劉勇和廖成山進到屋裡,聞到一股混合了煙味、腳臭、汗臭的氣味,廖成山當即走到窗邊,推開窗戶換氣。
「警官,你們找我們有事嗎?」袁弘點了一支煙,在劉湛身旁坐下。
劉勇在兩人對面坐下:「你是袁弘?」
「是啊。」
「認識齊智濤嗎?」
「認識。」
「那你們認識杜友誠嗎?」
「見過幾次,那老頭是達哥的朋友。」
「你們這兩天聽到什麼風聲沒有?」
「呃,聽說齊智濤死了?」
「對,不僅是齊智濤,杜友誠也死了。」
劉湛似乎有些驚訝。「什麼?那老頭也死了?」
「黃均達告訴你們嗎?」
「他沒說啊!」
「你們和黃均達是什麼關係?」
「朋友。」
「他最近都跟什麼人接觸?」
「那就多了,都是些做生意的老闆。警官,你不會懷疑達哥殺了齊智濤和那老頭吧?」
「聽你這意思,黃均達不可能殺人是嗎?」
袁弘頓時笑道:「嗬嗬,你就是給他十個膽,他也不敢殺人啊!吃吃喝喝他還行,要說到動手,他跑得比誰都快。」
「那就是說,你膽子比他大?」
「我不是這個意思,警官,你別誤會。」
「閔睦洲你認識吧?」
「認識,他也是達哥的朋友。」
「他們是怎麼認識的?」
「這就不清楚了,我只知道,達哥想從閔老闆那拿貨。」
「黃均達想做洋酒生意?」
「是啊,但他沒本錢,想先拿貨後付款,可惜閔老闆沒答應。」
「那個森哥是什麼人?」
「不知道,他不太說話,也不太喝酒,成天冷冰冰的裝酷。」
「森哥說話是哪的口音?」
「粵東口音,他和閔老闆都是從粵東過來的。」
「閔睦洲和黃均達在一起,有沒有聊拿貨以外的話題?」
「嗬嗬,包房裡音樂一開,誰知道他們私下裡聊什麼。
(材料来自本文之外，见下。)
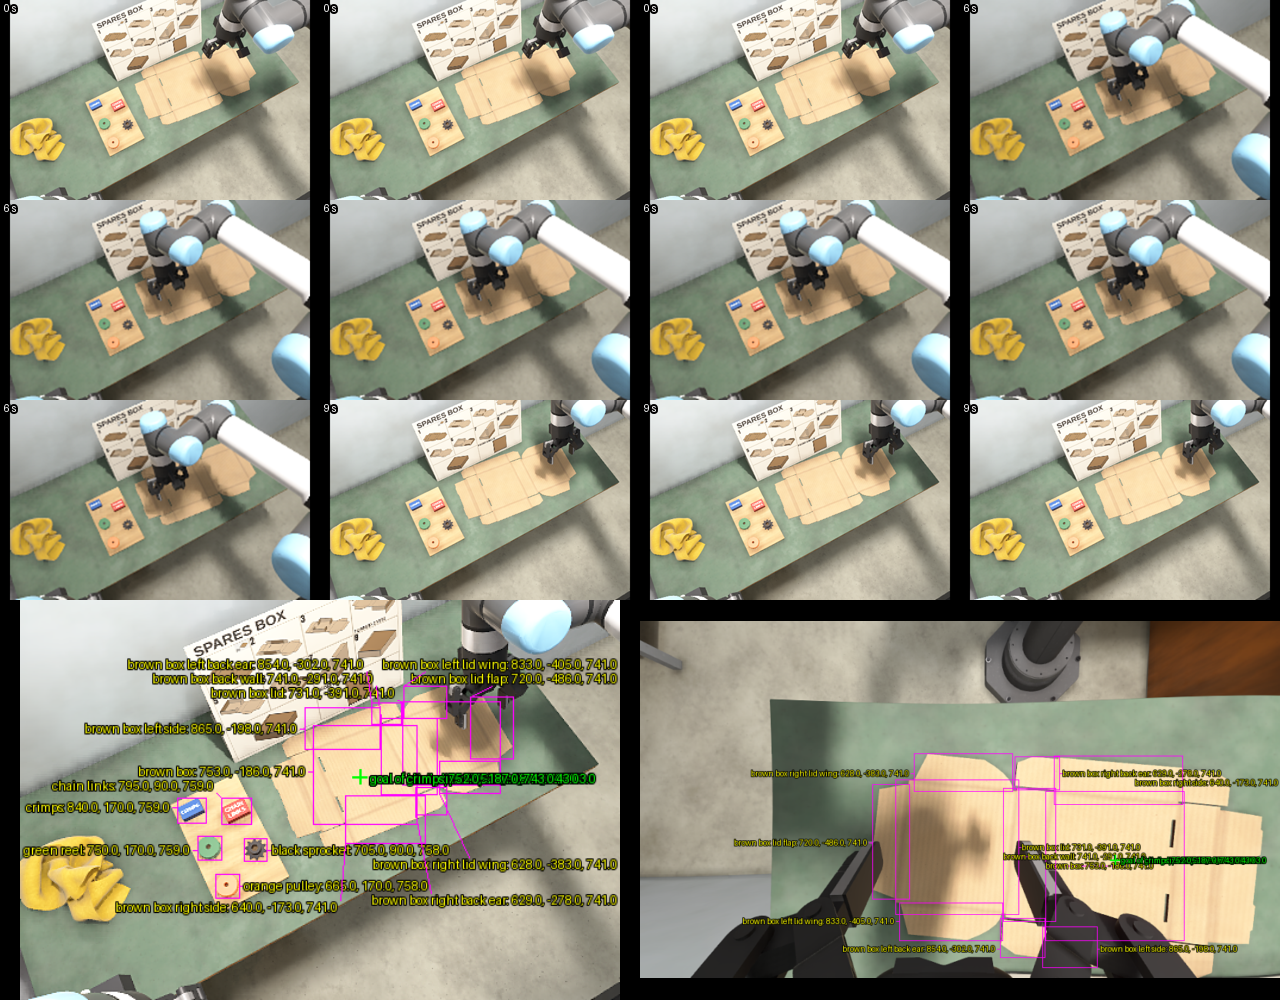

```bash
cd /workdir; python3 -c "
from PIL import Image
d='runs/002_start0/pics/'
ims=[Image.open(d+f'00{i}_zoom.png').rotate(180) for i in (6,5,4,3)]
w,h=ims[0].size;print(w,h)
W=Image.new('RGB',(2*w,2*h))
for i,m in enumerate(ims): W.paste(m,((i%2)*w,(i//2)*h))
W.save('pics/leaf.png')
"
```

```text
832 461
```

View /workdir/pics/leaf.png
」
「齊智濤也沒有給過黃均達一張手機卡?」
「手機卡?」袁弘疑惑地看了看劉湛,「沒有啊,達哥要手機卡幹什麼?」
「閔睦洲認識杜友誠嗎?」
「他們好像就見過一次面,算是認識吧。」
廖成山不自覺地輕輕搖頭,袁弘和劉湛雖然常跟黃均達混在一起,可他們根本不了解黃均達的事。